Philadelphia-like acute lymphoblastic leukemia (Ph-like ALL) is a type of B-cell ALL that has a similar gene expression profile to Ph-positive ALL, however, no Philadelphia chromosome is present. Genetically, this is a very heterogeneous disease. Several different alterations that lead to deregulation of cytokine receptors and tyrosine kinases can be found. This makes the diagnosis of Ph-like ALL challenging yet of vital importance for treatment selection. It requires a systematic approach and use of various methods. Alterations in the CRLF2 gene are the most common alterations in Ph-like ALL.
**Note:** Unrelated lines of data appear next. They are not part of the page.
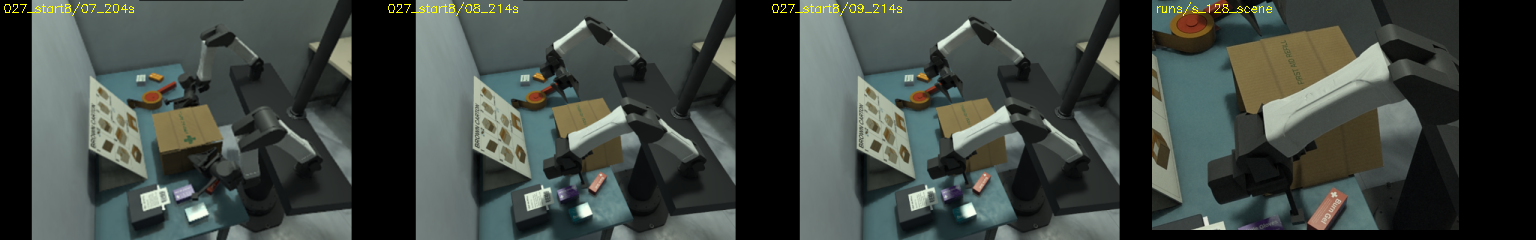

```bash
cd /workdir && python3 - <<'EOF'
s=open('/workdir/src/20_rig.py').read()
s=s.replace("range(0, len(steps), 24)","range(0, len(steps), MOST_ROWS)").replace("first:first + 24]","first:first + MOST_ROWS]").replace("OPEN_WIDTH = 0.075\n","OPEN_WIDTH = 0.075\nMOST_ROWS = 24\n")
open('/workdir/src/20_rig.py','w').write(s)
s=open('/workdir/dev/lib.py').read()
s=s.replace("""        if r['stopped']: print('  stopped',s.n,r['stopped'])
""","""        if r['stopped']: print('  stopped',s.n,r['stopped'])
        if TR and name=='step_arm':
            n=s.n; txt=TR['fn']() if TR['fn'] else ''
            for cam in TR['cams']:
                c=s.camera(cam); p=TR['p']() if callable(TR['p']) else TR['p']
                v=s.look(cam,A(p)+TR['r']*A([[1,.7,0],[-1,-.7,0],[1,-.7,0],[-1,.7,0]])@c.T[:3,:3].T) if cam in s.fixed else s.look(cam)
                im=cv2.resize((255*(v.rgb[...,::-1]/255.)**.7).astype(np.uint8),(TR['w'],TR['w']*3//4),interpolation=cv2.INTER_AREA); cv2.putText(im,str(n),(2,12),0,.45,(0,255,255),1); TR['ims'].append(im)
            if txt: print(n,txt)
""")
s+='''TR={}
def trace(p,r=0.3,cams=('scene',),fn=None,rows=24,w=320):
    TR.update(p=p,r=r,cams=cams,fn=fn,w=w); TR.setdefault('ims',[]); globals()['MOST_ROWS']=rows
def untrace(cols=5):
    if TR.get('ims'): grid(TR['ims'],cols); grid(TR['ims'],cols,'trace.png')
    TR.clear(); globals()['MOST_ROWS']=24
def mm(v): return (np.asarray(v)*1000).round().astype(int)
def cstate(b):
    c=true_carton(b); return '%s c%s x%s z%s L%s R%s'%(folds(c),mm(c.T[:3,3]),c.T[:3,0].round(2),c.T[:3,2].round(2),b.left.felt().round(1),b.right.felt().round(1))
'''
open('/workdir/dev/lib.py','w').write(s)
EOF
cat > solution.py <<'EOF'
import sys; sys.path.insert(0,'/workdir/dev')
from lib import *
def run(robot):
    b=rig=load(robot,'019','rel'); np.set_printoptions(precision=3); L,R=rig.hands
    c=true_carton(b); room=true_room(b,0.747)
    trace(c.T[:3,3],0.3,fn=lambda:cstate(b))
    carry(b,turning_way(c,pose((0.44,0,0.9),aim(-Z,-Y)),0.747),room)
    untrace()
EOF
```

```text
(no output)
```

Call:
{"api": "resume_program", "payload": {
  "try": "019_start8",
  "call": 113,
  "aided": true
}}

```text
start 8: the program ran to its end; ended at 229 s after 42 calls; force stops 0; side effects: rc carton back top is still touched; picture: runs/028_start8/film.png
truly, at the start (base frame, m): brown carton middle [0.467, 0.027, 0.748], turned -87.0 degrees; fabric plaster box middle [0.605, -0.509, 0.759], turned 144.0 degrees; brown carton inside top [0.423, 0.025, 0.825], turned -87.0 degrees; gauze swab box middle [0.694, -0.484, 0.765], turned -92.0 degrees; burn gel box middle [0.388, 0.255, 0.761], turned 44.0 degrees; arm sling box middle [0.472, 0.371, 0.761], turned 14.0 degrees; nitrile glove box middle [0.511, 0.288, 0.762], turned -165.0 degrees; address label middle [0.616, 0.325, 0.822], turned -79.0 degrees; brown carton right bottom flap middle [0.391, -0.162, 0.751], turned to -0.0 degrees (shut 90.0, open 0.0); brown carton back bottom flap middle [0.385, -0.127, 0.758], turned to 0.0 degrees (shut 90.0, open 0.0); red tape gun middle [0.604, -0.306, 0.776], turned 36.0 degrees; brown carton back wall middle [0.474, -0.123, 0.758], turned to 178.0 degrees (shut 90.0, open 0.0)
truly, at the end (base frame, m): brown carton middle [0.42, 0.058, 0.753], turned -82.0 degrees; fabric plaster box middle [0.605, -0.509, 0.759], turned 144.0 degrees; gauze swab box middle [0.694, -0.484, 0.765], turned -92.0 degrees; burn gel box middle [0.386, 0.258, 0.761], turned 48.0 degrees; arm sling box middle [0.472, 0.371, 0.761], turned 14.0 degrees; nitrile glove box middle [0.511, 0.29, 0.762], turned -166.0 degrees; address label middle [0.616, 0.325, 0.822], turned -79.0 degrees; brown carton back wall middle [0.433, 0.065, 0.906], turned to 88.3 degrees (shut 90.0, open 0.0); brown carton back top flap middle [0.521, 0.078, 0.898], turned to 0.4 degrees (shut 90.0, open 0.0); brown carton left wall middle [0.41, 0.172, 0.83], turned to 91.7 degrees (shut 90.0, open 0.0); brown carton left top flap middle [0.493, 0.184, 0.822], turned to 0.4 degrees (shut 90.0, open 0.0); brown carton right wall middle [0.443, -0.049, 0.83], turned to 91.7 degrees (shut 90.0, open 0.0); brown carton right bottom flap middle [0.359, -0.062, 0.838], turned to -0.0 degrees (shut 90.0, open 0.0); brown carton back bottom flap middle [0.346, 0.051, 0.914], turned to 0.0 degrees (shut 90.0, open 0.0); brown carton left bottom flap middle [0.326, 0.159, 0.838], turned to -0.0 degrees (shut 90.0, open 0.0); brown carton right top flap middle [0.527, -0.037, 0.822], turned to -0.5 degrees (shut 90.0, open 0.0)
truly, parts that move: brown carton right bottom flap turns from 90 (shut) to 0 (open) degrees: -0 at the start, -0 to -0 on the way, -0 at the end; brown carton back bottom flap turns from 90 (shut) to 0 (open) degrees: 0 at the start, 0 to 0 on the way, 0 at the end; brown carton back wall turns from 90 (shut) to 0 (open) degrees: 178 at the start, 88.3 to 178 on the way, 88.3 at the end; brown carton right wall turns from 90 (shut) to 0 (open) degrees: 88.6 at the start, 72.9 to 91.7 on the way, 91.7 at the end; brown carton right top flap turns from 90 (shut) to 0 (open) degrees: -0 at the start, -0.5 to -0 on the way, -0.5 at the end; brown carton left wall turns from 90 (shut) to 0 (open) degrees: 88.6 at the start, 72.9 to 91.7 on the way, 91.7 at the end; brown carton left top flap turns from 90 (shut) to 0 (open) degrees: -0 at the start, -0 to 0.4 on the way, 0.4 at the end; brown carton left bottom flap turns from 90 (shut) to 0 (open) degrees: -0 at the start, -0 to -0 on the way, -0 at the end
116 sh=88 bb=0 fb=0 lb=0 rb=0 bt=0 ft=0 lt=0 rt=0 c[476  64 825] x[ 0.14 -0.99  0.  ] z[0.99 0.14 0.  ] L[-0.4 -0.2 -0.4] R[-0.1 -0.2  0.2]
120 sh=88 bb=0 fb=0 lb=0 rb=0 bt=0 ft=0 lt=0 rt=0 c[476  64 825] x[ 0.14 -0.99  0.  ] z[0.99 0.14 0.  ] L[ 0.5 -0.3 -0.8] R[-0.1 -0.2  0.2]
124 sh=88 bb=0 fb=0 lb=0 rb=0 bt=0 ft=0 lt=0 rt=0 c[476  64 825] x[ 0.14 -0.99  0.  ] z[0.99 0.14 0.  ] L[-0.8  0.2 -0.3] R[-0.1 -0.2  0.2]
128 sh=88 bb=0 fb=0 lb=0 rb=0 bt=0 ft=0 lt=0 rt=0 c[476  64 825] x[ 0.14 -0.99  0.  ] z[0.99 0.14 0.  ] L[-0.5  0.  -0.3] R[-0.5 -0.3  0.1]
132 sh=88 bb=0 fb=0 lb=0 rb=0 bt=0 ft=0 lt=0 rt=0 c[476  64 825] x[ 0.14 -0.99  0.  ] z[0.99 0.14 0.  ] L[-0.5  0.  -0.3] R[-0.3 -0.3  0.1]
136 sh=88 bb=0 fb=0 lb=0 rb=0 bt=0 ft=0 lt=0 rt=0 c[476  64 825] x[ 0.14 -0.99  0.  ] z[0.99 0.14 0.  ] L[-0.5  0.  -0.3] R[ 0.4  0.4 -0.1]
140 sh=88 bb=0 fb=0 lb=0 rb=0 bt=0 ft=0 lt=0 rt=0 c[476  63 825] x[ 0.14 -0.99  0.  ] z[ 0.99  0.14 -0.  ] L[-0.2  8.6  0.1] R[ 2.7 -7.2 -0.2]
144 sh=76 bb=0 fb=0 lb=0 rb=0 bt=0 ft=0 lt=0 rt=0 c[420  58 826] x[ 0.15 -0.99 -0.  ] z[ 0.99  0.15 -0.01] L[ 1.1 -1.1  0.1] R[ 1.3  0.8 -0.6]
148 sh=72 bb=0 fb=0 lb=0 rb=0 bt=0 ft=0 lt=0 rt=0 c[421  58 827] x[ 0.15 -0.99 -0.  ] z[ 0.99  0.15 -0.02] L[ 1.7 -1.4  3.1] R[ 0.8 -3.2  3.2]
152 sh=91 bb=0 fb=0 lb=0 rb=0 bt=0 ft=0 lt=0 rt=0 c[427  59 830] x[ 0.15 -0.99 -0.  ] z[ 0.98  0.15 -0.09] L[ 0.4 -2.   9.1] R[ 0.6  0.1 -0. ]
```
CRLF2 gene is located in the pseudoautosomal region 1 on the short arms of chromosomes X and Y. It encodes a member of the type I cytokine receptor family, which is a part of the receptor for thymic stromal lymphopoietin. The activation of this receptor leads to the activation of several signaling pathways that control processes such as cell proliferation and development of the hematopoietic system. Alterations in the CRLF2 gene lead to uncontrolled proliferation and survival of B-cell progenitors.
The purpose of this project was to determine the frequency of CRLF2 rearrangements in Slovenian patients with B-ALL and to evaluate the usefulness of FISH analysis in identification of Ph-like ALL patients. The rearrangements were detected using a fluorescently labeled DNA probe Cytocell CRLF2 Breakapart Probe which detects two CRLF2 rearrangements on the short arms of the sex chromosomes.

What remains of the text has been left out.